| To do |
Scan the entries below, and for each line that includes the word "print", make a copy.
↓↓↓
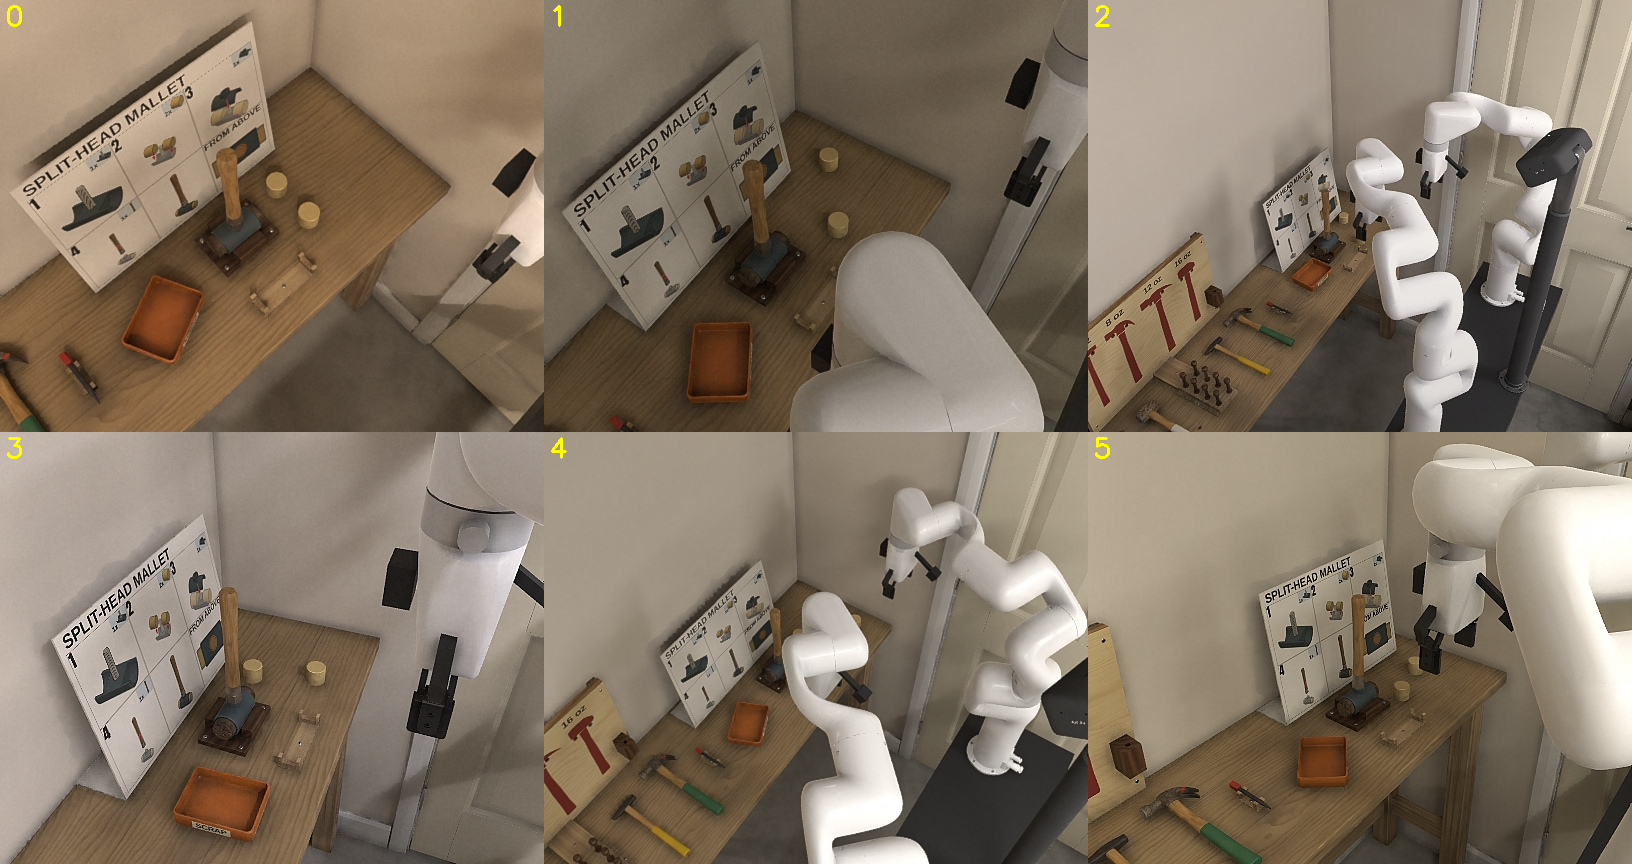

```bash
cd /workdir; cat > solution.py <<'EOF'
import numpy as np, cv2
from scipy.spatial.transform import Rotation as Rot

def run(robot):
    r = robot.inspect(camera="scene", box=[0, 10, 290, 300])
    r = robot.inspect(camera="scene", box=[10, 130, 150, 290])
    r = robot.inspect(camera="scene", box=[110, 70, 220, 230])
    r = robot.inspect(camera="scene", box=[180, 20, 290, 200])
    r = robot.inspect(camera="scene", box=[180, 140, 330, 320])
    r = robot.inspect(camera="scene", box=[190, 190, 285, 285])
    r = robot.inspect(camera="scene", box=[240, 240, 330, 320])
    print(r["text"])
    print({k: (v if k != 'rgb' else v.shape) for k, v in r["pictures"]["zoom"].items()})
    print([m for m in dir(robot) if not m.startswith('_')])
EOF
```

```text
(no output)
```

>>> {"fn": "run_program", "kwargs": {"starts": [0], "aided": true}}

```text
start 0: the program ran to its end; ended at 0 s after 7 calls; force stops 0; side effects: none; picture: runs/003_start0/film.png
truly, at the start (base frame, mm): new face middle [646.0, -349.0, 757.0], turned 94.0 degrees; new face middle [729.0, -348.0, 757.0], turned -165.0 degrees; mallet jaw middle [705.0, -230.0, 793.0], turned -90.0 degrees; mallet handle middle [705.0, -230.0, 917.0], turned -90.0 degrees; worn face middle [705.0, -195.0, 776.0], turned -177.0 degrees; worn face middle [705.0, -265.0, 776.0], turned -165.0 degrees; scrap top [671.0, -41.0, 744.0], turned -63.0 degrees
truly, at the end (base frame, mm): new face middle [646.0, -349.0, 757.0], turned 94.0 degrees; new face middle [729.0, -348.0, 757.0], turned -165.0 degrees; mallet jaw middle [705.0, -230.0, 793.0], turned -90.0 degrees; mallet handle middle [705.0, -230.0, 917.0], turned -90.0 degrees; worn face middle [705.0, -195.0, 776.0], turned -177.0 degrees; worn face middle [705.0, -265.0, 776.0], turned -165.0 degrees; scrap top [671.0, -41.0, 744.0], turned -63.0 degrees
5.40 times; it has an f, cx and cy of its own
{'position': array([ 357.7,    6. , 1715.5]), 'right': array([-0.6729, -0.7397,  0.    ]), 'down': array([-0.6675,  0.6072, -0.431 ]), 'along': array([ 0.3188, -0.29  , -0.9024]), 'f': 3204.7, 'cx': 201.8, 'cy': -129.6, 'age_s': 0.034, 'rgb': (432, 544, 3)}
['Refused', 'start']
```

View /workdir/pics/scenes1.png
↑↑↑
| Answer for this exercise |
    print(r["text"])
    print({k: (v if k != 'rgb' else v.shape) for k, v in r["pictures"]["zoom"].items()})
    print([m for m in dir(robot) if not m.startswith('_')])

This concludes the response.